The Indian Prime Minister will be defending his LS seat from Varanasi

A choice hailed by many with some going to the extent of calling Varanasi the fountainhead of Indian civilization

That may be an overstatement. However there is no denying Varanasi's centrality to Indian life
For a yuppie today, this fascination with Varanasi may seem hard to fathom

For him the great cities of India would likely be Bombay, Delhi, Bangalore maybe

What is the big deal about Varanasi, he may ask? A city with fewer than 2 million people
Many regard Varanasi as merely another pilgrim spot

Arre yaar...it's the place where my granny wants to go all the time. Teerth yatra karna chahti hain

But Varanasi isn't quite Puri. Or Hardwar. Or Madurai

It is much more than that
Yes.. it is regarded by tradition as one of the Sapta-Puris - the seven Indian cities where mortality may lead one to Moksha

The Garuda Purana famously states that Varanasi is one of the seven teerthas (with others being Ayodhya, Mathura, Kanchi, Ujjain, Haridwar, and Dwaraka)
So that aspect of Varanasi has fascinated the pious for long

But we tend to overlook the other aspects of Varanasi

It's centrality to Indian intellectual life. And its geopolitical importance for much of Indian history
Kashi is arguably the oldest continuously inhabited city in India - a town with a history of 3000 years

As recently as 19th cen it was one of the largest Indian cities

It is only in our times that Benares has slipped out of the top 10 Indian cities going strictly by population
As per the research of Tertius Chandler, Benares ranked among the top 25 cities on earth in 1800 with a population of close to 170K - roughly the same as Berlin or Bombay the same year

So it is likely that in the 18th century, Benares was the largest city in India
To put things in perspective, Benares in 1800 with a population under 2 lacs, was more than 2.5 times bigger than the largest American city - Philadelphia - which was a town of 69K people that year

This was some 12 years after the ratification of the American Constitution
Nearly 100 years later in 1891, the census in India still revealed Benares to be one of the largest Indian towns

Benares even in that late date, was the 5th largest city in India with 219K people
Even 60 years later in 1951, Varanasi still ranked 14th in India (with a population of 370K), but its glory days were behind it

In 1800, it was the largest Indian city. 150 years later, it was still.a largish town, but not one of India's pre-eminent urban centers
But Benares is not merely a medieval town of importance like Delhi or Lucknow

Its roots go back close to 3000 years

As Mark Twain famously quipped

""Benares is older than history, older than tradition, older even than legend, and looks twice as old as all of them put together"
Kashi of course features famously in the Mahabharata Epic, as a distinct state.
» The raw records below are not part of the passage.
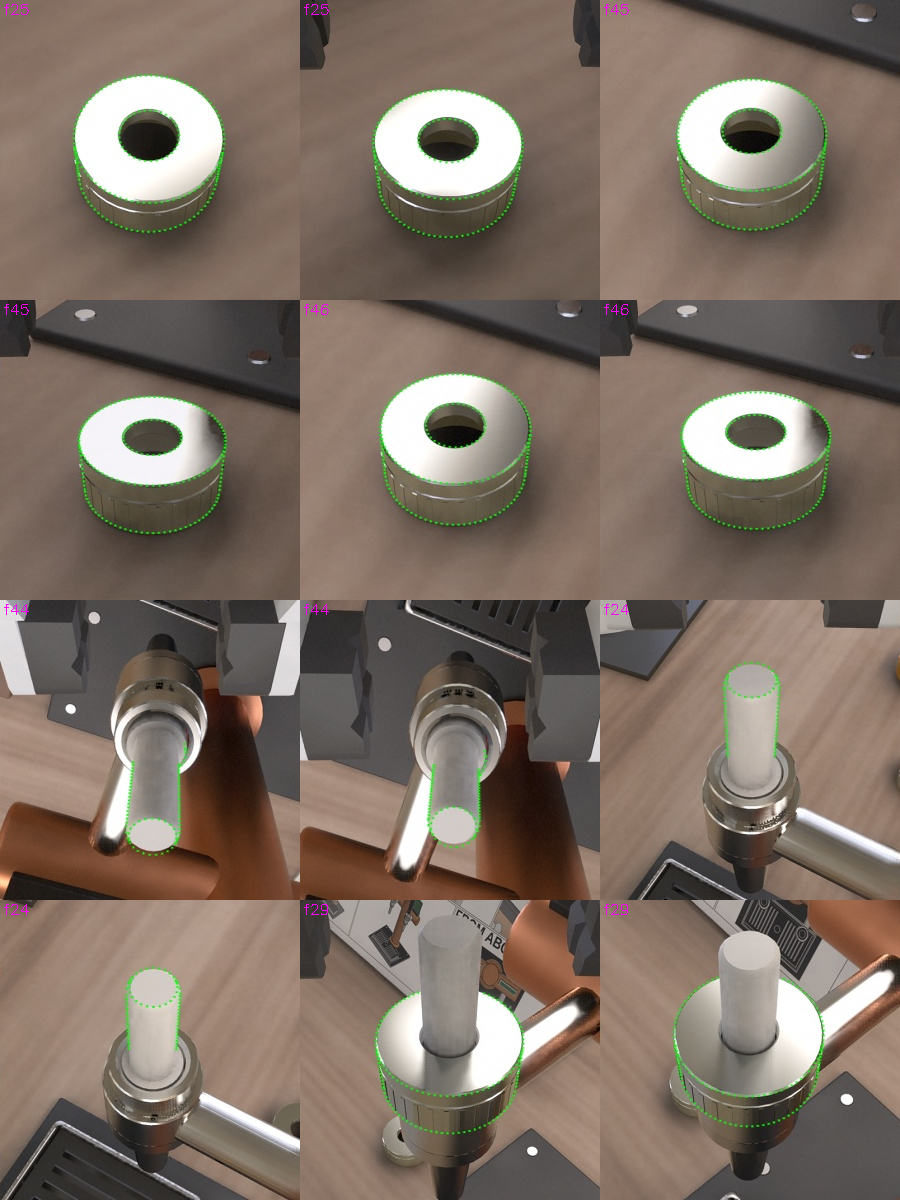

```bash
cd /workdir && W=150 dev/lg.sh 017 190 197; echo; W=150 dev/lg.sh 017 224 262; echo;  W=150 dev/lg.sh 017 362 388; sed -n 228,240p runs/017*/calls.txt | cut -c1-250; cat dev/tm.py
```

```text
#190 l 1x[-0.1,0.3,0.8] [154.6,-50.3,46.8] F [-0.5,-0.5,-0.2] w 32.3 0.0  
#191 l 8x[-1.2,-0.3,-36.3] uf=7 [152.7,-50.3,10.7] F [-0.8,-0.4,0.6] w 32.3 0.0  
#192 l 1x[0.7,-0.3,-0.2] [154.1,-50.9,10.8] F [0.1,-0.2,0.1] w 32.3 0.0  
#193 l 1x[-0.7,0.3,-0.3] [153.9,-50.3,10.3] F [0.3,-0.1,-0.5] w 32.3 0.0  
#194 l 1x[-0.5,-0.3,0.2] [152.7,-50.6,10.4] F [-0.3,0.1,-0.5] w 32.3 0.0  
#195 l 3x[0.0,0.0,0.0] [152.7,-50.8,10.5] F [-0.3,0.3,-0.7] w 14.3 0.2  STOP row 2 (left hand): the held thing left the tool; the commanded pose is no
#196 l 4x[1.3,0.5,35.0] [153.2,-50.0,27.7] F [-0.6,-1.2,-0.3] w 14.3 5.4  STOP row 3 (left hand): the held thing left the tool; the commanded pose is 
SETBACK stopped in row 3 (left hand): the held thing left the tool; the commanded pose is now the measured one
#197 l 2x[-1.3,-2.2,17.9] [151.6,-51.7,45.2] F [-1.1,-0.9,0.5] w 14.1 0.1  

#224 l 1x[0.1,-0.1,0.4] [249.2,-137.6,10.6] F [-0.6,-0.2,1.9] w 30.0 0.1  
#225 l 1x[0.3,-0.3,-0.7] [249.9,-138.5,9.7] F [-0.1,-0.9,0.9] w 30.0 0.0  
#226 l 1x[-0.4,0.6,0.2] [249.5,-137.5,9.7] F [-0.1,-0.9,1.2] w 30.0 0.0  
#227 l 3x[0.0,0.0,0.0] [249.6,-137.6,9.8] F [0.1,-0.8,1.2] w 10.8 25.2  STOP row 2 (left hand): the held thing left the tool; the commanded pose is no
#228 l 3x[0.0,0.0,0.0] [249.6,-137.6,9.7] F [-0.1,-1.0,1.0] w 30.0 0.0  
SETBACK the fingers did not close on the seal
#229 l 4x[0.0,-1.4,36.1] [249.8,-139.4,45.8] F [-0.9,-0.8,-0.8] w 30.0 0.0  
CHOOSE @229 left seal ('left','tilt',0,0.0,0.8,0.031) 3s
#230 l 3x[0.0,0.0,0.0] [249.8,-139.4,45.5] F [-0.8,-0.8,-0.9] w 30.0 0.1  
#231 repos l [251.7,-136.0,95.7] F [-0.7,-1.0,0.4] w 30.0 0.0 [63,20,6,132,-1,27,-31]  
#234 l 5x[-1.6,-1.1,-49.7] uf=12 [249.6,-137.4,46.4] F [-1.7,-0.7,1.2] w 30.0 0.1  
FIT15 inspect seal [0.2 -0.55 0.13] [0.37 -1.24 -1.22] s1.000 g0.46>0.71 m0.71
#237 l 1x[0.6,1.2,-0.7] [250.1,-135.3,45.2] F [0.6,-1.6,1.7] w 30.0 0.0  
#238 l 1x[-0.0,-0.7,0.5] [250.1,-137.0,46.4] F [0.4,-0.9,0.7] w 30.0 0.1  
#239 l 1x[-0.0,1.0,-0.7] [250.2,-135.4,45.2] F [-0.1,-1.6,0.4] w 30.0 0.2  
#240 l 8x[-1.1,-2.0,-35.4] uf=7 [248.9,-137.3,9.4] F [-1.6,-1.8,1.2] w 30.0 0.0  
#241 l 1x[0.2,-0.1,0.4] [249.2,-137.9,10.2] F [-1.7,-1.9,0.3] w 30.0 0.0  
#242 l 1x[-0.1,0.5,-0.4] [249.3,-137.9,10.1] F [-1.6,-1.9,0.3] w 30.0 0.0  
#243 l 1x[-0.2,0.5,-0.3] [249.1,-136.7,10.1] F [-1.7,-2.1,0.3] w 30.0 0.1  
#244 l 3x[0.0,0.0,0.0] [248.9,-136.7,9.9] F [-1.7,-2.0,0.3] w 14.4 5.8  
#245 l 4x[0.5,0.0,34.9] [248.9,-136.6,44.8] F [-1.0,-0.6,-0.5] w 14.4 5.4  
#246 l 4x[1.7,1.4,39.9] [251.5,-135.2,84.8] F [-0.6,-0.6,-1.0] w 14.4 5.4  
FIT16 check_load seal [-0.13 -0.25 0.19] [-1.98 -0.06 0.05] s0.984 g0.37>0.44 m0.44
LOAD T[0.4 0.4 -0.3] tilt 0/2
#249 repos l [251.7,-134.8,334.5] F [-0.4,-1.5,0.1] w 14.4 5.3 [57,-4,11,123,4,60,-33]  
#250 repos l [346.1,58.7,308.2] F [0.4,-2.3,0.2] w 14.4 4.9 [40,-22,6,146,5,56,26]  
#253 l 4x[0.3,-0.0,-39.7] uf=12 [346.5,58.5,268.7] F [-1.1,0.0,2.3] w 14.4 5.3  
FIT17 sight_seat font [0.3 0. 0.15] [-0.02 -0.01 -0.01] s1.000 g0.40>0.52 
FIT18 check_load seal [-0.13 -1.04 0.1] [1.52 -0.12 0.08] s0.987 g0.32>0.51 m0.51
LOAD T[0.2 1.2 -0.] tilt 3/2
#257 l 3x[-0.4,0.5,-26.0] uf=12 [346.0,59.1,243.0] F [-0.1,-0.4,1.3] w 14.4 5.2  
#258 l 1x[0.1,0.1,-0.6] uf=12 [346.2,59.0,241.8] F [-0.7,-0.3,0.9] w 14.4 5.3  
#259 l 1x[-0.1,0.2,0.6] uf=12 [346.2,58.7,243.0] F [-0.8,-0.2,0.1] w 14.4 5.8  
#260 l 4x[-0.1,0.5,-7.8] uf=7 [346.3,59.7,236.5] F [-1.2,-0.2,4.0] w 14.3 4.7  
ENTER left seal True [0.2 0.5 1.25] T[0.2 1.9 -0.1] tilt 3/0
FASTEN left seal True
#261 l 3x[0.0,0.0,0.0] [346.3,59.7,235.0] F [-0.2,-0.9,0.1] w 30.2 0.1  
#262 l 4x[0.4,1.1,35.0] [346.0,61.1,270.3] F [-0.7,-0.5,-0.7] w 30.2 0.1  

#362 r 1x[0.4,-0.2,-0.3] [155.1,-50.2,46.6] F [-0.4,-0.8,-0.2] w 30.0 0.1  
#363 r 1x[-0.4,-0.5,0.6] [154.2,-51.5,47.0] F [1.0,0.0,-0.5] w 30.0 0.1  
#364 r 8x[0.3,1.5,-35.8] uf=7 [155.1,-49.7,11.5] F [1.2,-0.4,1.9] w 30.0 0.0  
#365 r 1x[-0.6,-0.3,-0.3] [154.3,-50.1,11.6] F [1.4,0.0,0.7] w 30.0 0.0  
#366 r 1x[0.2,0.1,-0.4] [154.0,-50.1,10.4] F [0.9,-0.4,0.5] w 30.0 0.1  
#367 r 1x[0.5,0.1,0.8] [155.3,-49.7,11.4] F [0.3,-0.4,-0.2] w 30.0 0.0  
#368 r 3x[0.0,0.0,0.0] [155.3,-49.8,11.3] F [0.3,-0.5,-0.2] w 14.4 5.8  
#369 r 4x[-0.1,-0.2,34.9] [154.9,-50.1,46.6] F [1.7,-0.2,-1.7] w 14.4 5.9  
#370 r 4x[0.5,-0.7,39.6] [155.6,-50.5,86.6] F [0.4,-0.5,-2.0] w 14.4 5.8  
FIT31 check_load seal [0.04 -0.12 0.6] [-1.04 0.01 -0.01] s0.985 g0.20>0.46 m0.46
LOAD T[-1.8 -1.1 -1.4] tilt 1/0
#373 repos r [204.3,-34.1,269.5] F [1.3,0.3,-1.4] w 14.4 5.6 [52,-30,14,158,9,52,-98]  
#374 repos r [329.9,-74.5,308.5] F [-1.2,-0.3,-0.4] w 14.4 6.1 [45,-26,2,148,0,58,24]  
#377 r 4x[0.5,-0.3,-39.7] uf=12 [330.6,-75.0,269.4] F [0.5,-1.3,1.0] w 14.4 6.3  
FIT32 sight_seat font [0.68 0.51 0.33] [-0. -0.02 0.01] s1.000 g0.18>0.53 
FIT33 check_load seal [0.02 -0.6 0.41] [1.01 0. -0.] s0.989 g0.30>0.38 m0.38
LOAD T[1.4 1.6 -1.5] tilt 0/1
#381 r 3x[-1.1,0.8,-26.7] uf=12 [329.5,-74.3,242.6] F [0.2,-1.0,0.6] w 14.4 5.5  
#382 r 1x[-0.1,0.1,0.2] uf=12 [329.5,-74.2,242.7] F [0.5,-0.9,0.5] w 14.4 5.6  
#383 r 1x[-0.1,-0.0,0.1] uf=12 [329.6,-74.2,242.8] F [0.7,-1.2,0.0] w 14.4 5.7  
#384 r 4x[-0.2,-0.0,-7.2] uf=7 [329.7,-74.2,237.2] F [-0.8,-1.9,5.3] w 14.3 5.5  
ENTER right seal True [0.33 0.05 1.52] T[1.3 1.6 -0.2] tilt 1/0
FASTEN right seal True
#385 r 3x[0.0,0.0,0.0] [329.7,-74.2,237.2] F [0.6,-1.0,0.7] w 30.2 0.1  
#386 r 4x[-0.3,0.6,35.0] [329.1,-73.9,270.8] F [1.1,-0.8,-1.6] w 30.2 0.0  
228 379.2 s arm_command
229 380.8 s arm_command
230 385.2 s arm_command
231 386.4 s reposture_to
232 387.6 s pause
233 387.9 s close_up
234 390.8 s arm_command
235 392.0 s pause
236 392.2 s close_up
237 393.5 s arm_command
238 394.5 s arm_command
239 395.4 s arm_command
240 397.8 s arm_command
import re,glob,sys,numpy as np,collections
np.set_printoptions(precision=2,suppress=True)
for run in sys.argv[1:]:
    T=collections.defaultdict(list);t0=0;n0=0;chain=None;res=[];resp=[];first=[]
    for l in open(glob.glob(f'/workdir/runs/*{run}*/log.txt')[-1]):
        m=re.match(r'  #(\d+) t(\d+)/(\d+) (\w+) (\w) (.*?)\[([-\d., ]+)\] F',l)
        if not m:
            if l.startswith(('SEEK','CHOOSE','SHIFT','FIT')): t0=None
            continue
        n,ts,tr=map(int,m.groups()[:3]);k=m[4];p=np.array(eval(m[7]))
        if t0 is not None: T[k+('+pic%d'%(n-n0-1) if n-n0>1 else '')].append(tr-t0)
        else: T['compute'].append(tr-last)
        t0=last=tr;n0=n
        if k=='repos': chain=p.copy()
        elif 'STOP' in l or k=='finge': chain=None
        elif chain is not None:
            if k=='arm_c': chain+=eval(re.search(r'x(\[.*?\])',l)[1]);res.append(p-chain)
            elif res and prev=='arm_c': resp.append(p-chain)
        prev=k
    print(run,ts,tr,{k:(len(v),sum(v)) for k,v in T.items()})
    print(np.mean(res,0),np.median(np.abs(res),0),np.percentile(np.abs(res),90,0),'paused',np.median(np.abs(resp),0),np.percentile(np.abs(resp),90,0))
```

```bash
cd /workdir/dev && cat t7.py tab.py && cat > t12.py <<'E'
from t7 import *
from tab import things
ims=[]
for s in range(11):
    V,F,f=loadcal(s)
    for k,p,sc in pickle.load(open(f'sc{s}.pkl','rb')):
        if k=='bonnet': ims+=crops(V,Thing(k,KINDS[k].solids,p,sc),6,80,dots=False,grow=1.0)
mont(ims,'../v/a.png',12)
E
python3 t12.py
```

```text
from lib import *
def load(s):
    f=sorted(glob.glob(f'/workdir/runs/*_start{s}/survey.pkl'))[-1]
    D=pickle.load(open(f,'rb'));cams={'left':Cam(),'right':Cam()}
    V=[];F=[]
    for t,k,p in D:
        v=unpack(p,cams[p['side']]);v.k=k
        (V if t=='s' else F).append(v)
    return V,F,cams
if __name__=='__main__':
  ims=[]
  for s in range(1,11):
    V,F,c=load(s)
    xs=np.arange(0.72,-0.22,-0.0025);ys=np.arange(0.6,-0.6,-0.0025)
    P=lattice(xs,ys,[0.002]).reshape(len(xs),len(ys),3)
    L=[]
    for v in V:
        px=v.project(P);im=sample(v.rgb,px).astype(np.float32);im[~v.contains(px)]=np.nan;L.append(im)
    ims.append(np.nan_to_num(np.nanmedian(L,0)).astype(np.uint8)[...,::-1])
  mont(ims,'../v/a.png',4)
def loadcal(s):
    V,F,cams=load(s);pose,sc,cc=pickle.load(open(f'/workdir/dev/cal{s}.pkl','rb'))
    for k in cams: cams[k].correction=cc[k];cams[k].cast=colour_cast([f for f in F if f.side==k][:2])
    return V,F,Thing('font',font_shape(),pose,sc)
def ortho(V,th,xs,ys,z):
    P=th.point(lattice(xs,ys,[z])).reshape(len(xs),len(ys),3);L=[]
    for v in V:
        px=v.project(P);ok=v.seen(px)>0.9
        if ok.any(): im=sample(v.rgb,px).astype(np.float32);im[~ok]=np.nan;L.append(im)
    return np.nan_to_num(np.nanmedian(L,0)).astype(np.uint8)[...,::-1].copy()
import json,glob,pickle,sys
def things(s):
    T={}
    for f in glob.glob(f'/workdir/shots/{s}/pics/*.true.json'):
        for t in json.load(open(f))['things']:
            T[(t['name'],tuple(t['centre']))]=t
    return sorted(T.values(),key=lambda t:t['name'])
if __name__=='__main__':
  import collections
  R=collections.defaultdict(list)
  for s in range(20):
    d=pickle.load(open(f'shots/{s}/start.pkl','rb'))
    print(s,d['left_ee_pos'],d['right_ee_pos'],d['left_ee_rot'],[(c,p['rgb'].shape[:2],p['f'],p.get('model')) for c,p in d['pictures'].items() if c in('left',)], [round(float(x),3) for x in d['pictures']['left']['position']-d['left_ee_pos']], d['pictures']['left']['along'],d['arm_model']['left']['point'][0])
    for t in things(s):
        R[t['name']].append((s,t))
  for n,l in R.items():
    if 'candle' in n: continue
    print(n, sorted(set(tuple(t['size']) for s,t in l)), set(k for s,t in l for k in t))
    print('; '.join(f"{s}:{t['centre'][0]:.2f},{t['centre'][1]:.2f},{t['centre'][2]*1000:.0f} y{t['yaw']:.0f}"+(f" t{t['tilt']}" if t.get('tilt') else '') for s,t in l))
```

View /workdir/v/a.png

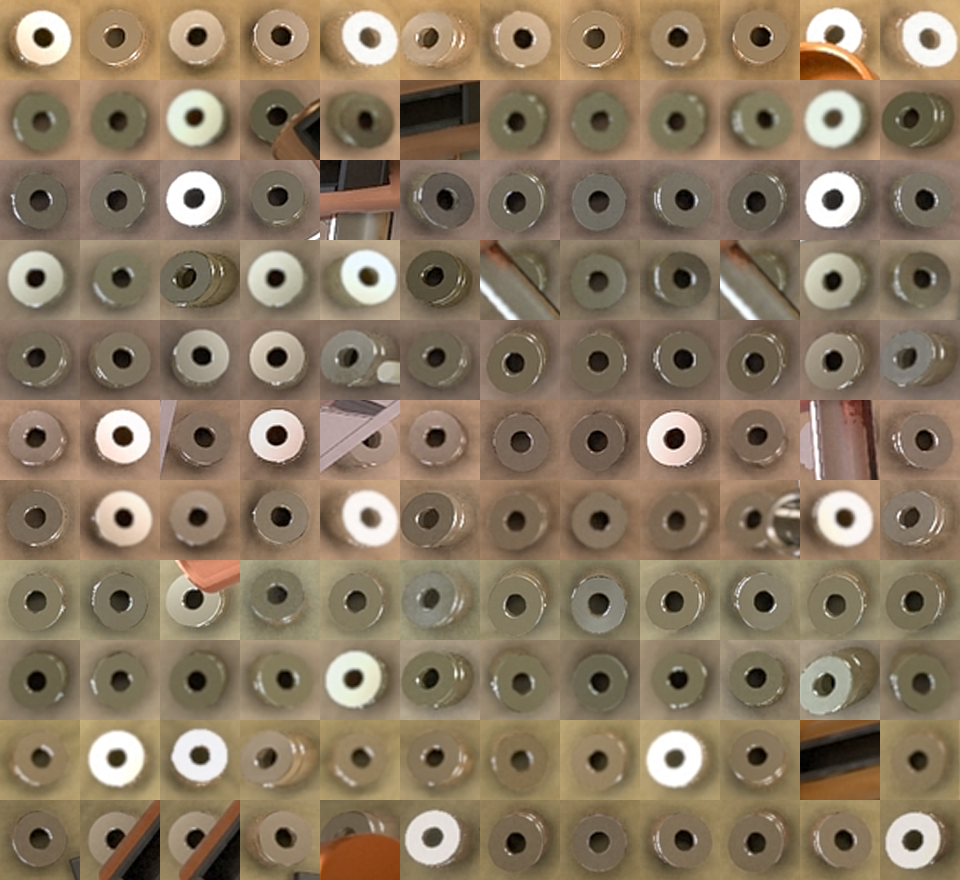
If one recalls, it is the princesses of Kashi who are forcefully abducted by the great Bhishma to become brides of his much younger half brother Vichitravirya
But given the ambivalence to date Mahabharata (as it is undoubtedly a work of many layers), one is apt to look at Buddhist literature for information on early Kashi

The Jataka tales discuss Kashi a great deal
It was no doubt a v prosperous region at the time of Siddartha Gautama
The Anguttara Nikāya, a text in the Pali canon dating back to 3rd / 4th cen BCE, mentions Kashi as one of the 16 major Mahajanapadas of North India

In this text, Buddha himself refers to Kashi as a place of some affluence
"Bhikkus - I used no sandalwood unless it came from Kasi and my head dress, jacket, lower garment, and upper garment were made of cloth from Kasi"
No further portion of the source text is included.